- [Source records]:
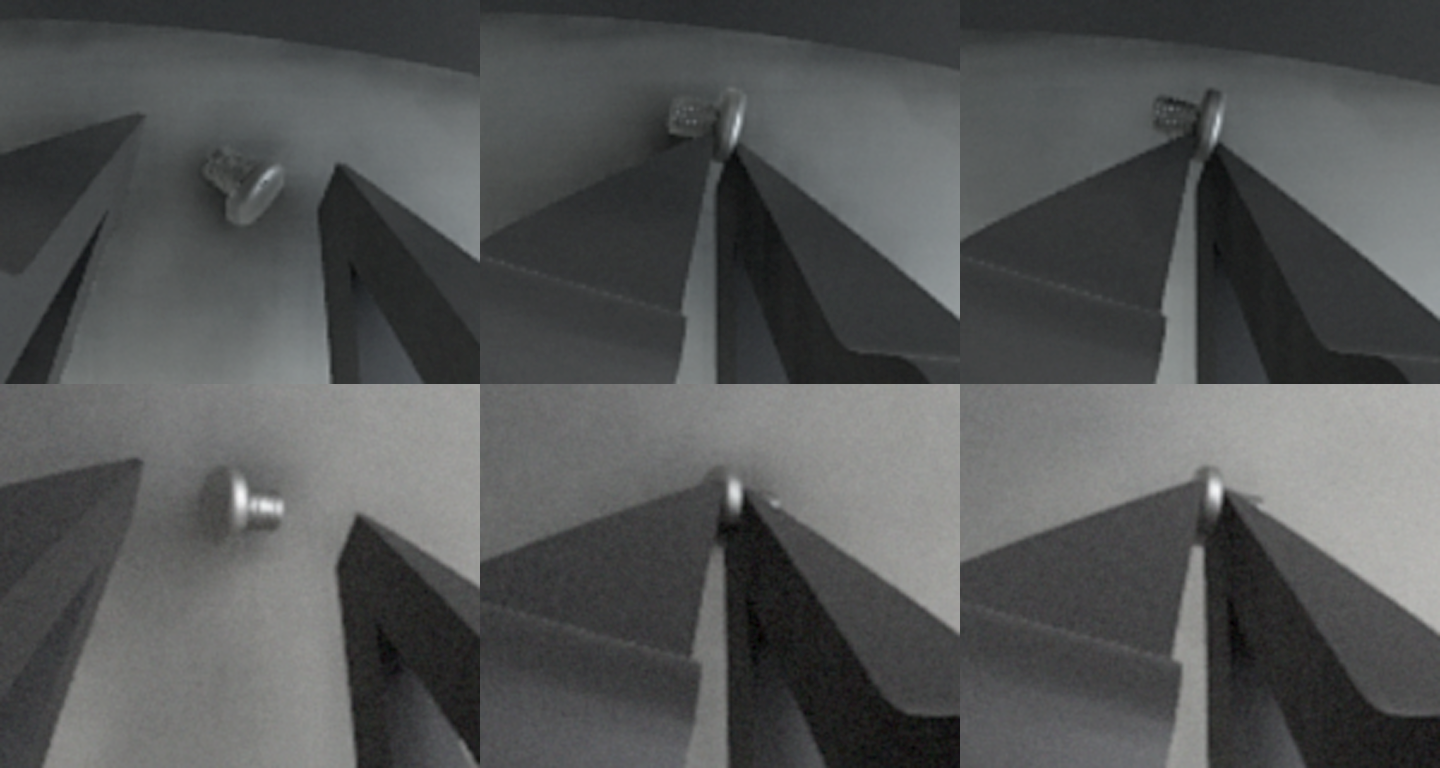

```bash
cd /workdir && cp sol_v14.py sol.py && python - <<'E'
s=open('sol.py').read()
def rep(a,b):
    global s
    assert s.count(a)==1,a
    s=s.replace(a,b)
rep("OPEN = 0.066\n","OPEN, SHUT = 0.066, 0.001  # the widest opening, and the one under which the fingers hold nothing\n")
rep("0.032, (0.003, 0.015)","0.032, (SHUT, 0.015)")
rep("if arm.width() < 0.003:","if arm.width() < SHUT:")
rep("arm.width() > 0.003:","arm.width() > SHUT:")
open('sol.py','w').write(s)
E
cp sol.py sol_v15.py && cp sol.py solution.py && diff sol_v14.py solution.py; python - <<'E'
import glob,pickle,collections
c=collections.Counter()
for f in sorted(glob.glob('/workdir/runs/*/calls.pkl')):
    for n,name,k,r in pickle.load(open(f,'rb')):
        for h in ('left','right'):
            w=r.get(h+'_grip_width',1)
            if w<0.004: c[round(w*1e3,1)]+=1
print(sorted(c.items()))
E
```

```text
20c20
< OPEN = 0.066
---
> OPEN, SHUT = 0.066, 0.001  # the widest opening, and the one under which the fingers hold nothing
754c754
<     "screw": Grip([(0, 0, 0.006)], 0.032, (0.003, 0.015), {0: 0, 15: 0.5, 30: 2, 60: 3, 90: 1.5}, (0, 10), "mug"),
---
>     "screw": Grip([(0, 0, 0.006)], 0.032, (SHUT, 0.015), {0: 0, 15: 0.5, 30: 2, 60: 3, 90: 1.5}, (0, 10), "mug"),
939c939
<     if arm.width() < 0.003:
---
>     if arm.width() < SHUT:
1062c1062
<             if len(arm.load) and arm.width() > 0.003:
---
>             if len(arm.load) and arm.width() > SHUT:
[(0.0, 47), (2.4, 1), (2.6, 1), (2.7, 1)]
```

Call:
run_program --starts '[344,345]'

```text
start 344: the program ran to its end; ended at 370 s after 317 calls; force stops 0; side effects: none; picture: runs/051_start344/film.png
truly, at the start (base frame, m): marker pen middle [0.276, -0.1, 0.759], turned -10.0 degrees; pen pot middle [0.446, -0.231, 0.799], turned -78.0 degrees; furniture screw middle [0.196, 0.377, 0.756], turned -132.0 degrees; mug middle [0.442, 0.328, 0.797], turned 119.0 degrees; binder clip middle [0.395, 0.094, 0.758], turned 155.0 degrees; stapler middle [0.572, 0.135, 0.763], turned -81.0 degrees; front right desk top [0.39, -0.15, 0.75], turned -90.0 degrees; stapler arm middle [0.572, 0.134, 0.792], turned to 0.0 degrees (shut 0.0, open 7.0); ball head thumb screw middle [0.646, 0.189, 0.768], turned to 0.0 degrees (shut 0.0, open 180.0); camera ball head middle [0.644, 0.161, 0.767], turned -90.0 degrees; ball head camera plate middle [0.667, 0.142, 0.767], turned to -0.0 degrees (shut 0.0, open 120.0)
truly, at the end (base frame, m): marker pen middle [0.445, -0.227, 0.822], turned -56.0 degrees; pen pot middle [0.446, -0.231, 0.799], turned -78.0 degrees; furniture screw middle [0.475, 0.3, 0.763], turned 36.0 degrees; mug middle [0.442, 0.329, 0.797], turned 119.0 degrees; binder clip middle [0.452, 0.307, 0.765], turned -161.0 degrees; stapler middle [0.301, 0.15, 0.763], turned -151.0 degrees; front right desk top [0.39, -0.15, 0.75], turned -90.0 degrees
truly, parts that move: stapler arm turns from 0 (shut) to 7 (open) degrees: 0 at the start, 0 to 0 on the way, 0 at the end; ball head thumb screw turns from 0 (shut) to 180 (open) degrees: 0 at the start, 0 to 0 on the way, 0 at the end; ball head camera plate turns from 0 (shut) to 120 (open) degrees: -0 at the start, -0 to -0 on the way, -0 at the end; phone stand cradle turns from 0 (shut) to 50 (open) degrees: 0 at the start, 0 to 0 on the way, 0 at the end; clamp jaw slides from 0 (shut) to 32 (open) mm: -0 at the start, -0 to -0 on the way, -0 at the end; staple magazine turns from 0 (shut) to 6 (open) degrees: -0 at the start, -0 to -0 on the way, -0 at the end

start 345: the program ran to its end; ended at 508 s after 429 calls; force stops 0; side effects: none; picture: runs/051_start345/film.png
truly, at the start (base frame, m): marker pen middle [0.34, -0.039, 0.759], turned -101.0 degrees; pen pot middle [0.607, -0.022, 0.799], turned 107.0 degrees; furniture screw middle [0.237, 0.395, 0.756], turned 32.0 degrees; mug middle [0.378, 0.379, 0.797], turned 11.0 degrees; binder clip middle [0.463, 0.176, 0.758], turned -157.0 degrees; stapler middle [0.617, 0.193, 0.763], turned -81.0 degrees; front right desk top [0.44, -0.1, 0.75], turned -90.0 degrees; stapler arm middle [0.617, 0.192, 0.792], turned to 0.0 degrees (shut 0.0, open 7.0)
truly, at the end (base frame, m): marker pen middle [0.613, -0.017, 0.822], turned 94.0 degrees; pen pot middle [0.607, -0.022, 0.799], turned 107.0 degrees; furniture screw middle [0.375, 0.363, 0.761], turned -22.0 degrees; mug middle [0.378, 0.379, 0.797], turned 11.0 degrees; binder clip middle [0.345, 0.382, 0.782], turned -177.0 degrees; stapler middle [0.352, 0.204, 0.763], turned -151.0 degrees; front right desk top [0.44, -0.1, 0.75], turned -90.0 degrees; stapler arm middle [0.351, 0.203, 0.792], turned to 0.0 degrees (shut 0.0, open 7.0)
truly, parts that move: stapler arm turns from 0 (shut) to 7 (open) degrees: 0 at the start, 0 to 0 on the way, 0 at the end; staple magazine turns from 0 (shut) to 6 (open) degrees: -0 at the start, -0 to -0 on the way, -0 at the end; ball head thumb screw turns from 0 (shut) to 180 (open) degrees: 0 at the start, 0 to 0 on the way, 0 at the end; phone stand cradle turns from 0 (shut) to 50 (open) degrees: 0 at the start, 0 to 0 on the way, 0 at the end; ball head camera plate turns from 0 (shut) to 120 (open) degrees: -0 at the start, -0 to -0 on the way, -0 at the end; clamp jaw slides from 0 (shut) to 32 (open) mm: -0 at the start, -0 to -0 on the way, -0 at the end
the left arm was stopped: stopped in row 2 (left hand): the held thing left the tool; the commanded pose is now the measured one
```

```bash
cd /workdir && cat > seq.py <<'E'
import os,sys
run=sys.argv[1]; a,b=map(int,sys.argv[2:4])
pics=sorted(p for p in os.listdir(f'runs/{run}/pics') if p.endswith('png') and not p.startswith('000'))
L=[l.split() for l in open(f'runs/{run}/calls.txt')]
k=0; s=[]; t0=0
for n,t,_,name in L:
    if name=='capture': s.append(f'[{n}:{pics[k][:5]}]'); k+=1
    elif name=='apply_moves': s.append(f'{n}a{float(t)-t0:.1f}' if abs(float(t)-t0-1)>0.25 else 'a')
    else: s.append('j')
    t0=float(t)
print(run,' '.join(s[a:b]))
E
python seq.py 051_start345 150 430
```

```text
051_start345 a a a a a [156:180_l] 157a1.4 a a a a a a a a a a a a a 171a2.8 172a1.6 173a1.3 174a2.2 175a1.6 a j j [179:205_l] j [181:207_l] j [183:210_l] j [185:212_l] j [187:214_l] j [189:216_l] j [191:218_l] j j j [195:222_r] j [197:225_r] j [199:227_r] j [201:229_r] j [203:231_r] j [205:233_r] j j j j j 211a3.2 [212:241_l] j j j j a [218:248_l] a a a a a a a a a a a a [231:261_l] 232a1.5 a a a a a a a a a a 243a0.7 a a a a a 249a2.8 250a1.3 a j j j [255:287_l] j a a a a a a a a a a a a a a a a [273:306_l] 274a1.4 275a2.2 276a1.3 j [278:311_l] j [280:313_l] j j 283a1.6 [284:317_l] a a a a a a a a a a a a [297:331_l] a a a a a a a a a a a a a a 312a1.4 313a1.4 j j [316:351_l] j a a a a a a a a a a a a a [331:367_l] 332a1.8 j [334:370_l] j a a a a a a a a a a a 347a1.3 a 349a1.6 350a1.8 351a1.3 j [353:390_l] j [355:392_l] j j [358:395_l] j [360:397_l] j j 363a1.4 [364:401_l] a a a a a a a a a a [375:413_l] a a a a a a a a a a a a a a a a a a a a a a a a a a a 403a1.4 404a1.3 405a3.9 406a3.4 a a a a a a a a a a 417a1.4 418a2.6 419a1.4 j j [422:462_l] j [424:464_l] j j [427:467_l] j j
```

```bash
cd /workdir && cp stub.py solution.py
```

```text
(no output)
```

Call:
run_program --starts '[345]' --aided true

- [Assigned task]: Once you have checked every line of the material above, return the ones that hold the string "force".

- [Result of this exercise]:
start 344: the program ran to its end; ended at 370 s after 317 calls; force stops 0; side effects: none; picture: runs/051_start344/film.png
start 345: the program ran to its end; ended at 508 s after 429 calls; force stops 0; side effects: none; picture: runs/051_start345/film.png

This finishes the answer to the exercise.